Wenn man so spärliche Musik wie die auf LOYALTY komponiert, muss man entweder außergewöhnliche Melodien oder überzeugende Texte haben, um die Aufmerksamkeit der Zuhörerin zu behalten. Dessen bewusst bietet TAMARA LINDEMAN beides.
Die erste Veröffentlichung von Tamara Lindeman auf dem Label Outside Music in Kanada ringt mit verknoteten Vorstellungen von Treue und Untreue gegenüber unserem Idealismus, unseren Charakterkonstruktionen, unseren Erinnerungen und unserer Familie, Freunden und Liebhabern und repräsentiert einen mutigen Schritt nach vorne in neue klangliche und psychologische Bereiche. Aufgenommen in den La Frette Studios vor den Toren von Paris im Winter 2014, in enger Zusammenarbeit mit Afie Jurvanen (Bahamas) und Robbie Lackritz (Feist), kristallisiert „Loyalty“ ihre lapidare Songkunst in elf emotional aufgeladenen Vignetten und intimen Porträts, die an die kanadische Landsfrau Joni Mitchell erinnern, aber auch an Leonard Cohen und David Wiffen, aber ganz und gar ihre eigenen sind.
Der Titeltrack ist ein klares Highlight und einer der besseren Songs, die dieses Jahr herausgekommen sind. Er enthält eine lineare Erzählung über Liebe und Verlust und das Weitermachen, die auf eine Weise vorgetragen wird, die diese biederen lyrischen Themen frisch und neu erscheinen lässt. Vieles davon ist der Stimme von Tamara Lindeman zu verdanken. Ihre Stimme existiert in den Räumen zwischen Joni Mitchell und Chrissie Hynde, die die mühelose Phrasierung der ersteren und die bodenständige Sachlichkeit der letzteren besitzt. Die Reiseerzählung von „Person Eclipse“ könnte mit ihrer Liebe zum Detail und ihrer subtilen Phrasierung locker neben Hejira’s „Song For Sharon“ oder sogar „Amelia“ stehen.

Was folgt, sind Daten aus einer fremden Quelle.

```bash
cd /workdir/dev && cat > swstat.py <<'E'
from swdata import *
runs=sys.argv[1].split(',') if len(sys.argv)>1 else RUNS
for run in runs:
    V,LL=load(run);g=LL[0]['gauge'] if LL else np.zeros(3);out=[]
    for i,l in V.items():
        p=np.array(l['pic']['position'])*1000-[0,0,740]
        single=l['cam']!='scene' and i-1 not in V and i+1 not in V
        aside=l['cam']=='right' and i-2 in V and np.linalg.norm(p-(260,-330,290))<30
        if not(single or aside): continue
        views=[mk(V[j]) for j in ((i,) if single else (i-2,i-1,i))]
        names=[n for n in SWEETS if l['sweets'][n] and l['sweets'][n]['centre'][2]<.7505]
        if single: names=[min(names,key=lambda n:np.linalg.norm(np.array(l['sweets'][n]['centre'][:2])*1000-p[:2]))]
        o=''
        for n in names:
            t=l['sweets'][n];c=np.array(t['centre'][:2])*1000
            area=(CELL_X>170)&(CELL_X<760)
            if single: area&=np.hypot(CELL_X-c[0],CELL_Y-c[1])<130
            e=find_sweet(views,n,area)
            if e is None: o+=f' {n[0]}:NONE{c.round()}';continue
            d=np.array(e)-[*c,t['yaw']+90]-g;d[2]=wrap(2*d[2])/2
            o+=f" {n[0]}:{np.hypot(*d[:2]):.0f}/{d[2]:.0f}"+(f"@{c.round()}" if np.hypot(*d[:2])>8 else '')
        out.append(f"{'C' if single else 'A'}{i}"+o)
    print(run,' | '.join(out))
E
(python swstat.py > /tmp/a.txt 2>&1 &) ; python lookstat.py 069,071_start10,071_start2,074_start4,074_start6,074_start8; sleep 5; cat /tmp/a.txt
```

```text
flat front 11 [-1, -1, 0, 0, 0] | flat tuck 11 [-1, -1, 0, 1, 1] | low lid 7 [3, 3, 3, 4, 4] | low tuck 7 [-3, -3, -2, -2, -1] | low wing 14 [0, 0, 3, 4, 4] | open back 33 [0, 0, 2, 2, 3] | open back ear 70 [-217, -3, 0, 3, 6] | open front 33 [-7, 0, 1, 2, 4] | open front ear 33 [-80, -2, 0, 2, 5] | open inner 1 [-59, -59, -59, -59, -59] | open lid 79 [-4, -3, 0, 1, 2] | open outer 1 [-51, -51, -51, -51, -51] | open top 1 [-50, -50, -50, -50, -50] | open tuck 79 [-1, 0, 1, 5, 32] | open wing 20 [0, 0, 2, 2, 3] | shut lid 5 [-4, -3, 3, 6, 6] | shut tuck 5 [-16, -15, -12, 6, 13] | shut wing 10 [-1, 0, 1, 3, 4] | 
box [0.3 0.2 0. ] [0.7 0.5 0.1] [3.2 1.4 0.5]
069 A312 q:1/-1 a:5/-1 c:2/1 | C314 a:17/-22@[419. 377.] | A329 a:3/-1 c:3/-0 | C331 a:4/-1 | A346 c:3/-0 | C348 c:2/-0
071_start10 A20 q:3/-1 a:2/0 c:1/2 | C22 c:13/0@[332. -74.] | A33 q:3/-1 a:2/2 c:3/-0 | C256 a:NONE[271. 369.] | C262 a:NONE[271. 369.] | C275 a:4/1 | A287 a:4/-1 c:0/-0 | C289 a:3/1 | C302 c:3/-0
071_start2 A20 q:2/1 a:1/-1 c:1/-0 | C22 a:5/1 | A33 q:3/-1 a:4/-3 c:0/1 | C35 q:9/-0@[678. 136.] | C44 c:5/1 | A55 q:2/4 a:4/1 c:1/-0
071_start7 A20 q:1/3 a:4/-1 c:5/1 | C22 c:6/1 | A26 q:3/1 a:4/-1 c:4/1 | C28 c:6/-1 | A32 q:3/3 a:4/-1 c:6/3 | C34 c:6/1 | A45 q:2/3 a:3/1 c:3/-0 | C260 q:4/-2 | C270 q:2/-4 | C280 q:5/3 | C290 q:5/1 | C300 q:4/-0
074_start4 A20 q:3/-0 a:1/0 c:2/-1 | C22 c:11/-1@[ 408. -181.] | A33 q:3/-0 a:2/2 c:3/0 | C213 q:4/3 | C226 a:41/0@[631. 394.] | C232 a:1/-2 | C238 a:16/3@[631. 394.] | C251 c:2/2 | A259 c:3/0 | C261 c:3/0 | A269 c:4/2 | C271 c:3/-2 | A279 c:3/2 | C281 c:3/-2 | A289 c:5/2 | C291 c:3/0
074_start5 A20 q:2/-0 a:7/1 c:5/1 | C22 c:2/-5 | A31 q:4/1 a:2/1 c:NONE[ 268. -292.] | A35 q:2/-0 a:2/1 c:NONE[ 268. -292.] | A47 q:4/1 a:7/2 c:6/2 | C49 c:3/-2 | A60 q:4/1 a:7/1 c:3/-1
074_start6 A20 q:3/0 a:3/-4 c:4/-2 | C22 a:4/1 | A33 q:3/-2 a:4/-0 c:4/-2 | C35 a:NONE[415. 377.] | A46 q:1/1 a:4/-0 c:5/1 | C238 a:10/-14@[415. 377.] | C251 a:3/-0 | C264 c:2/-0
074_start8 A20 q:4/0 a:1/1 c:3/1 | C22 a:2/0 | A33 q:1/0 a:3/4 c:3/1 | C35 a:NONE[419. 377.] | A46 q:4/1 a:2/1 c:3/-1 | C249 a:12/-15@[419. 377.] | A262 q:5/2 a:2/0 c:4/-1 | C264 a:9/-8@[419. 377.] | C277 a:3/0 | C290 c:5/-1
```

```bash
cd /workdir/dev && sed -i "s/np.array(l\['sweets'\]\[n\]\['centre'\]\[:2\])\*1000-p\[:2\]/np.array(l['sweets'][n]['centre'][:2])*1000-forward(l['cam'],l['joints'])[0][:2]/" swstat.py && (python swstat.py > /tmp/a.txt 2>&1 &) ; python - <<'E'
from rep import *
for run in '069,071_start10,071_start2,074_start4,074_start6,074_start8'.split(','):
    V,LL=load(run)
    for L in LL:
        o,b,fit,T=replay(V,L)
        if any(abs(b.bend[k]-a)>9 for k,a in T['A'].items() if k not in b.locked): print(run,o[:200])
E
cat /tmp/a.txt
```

Während sie auf Mitchell’s jazzigere Neigungen verzichtet, vermeiden ihre linearen lyrischen Erzählungen eine traditionelle Strophe/Chorus-Struktur zugunsten von etwas Persönlicherem, Intimerem. In diesen 11 Tracks haben wir das Gefühl, als würde Lindeman direkt zu uns singen. „I trust you to know your own mind as I know mine“, singt sie auf „Shy Women“. Das Album ist hübsch mit Instrumenten ausgeschmückt – Lindeman’s eigenes exzentrisches Gitarrenpicking (sie lernte zuerst auf einem Banjo zu spielen), die subtilsten Texturen von Percussion, Klavier, Streichern und Bass. Die Songs fühlen sich sehr sparsam an, selbst wenn sie in Chorharmonien anschwellen, wie auf dem lieblichen „Personal Eclipse“, oder sich in „Life’s Work“ zwischen anhaltenden Klavierakkorden verweben.
Diese Kompositionen haben eine Reinheit, einen Raum, durch den sich die Luft bewegen kann. Man muss die Zurückhaltung bewundern, die Lindeman und ihr Team gezeigt haben, indem sie schwache Melodien gerade genug verdichteten, um sie nachhallen zu lassen. Das Fehlen einer traditionellen Struktur kann gelegentlich störend sein, da die Songs gerade dann zu enden scheinen, wenn sie an Fahrt gewinnen. Insbesondere der abschließende Track „At Full Height“ hört auf, sobald die Musik anschwillt und uns in eine warme Klangdecke hüllt. Ob beabsichtigt oder nicht, dies führt zu einem sofortigen Wunsch, zur Wärme des Albums zurückzukehren und sich in die Intimität und zwanglose Vertrautheit von Lindeman’s Vortrag und Herangehensweise an das Songwriting zu vertiefen.
„Loyalty“ ist ein außergewöhnlich berührendes Meisterwerk, zeitlos und gleichzeitig sehr zeitgemäß, höchst persönlich in seiner Besonderheit und universell in seiner emotionalen Zugänglichkeit und Resonanz.